No es tampoco ajena al tono de este libro una nostalgia por lo ido que delata cierto peculiar anhelo por el arraigo, por el origen que, aun estando presente en estas páginas, opera más bien como una especie de anclaje provisorio, como identidad en permanente movimiento. En “Cauquenes 81” es la figura materna y una anécdota familiar las que pasan de ser un lugar seguro a un espacio donde la violencia no sólo tiene cabida, sino que además es precisamente a través de esa violencia con la que se logra el aprendizaje. Cuando el hablante “le entrega” el poema a la voz maternal es el momento en que el poema supera el mero episodio recordado para convertirse en una pequeña fábula sobre hablar y callar, sobre la palabra y el silencio.

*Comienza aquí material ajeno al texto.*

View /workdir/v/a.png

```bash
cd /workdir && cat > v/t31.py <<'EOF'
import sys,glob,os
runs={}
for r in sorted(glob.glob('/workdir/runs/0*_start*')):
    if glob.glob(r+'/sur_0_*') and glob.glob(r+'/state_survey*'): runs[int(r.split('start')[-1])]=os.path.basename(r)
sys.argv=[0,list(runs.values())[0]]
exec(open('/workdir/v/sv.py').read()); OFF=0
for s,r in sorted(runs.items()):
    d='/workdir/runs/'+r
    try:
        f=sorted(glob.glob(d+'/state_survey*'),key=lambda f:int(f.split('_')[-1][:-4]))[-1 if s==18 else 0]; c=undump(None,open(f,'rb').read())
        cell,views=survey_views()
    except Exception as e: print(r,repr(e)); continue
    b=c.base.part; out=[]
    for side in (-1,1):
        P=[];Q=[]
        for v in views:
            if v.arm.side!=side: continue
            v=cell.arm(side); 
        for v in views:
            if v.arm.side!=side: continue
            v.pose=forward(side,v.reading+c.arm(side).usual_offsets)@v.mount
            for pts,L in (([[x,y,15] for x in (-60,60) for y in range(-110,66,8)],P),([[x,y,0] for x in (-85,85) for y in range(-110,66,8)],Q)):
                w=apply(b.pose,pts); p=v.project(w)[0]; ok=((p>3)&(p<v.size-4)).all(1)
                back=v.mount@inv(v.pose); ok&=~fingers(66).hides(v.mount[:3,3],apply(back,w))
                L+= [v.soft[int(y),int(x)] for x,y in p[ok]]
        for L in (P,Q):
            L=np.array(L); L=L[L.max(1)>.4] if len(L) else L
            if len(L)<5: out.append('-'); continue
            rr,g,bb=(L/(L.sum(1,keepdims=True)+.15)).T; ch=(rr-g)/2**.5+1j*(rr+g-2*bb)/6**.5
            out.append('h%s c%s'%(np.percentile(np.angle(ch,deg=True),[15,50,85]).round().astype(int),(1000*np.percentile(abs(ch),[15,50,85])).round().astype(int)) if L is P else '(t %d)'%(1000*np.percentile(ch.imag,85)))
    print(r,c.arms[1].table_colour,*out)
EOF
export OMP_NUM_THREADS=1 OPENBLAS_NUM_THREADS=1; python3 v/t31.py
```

Por último, una nota sobre el lenguaje utilizado. Pese a la coloquialidad que a veces nos ubica en un contexto reconocible, ofreciéndonos una cercanía para solo quitárnosla en la siguiente línea o en el siguiente poema, hay variadas instancias en que el vocabulario subraya la desfamiliarización del mundo representado. Más allá de la barrera que representa la amplia gama de vocablos extraídos del universo cultural japonés, ante lo cual el lector debe sumergirse en ese dominio para ir desbrozando parte de lo que habla este libro, hay también un uso (“loxosceles”, “criptobiosis”, “fuerza aucana”, “primordios”, “telergia”, entre muchos otros) de un vocabulario que llama la atención sobre sí mismo, como si el contrapeso a todo uso de un lenguaje cotidiano pase por esta otra cara, esta opacidad de un lenguaje que, o no comunica, o por lo menos complica los canales de comunicación.
Tal vez sea esta dialéctica, este ir y venir entre pasajes más o menos asequibles, entre pasajes más abstrusos y otros más al alcance de la mano, lo que visualmente describan los versos entrecortados y con diferentes márgenes que ocupa Viscarra. Las imaginarias cartas de amor intercambiadas entre dos miembros del movimiento JRA (Japanese Red Army, Ejército Rojo Japonés, involucrados en una serie de atentados terroristas), Tsuyoshi Okudaira y Fusako Shigenobu (militantes reales del señalado grupo) devienen una serie de poemas que hilan el conjunto. Ergo lo que podría haber sido una trasnochada declaración política se convierte en parte del universo de Viscarra.
Tengo la plena seguridad de que no son pocas las señales y las entradas que se me escapan de este libro poliédrico. Apenas si he mencionado su relación con la iconografía japonesa. La violencia mercenaria del samurái, ¿tiene algo que ver con el servilismo patriotero del ejército de Chile? Todos estos signos, en su degradación, invitan a una lectura mucho más acabada que la que hemos podido hacer en estas breves páginas. El lugar de origen y el cosmopolitismo como fuerzas ¿opuestas? son asumidos como hechos de una causa que no resiste mayor análisis para el autor, aun cuando haya sido, antaño, tema de fervoroso debate en las letras chilenas.
La muerte del shōgun es la superación definitiva, y a la vez la continuación, de aquellas preguntas que encuentran de manera contundente solución entre estas páginas.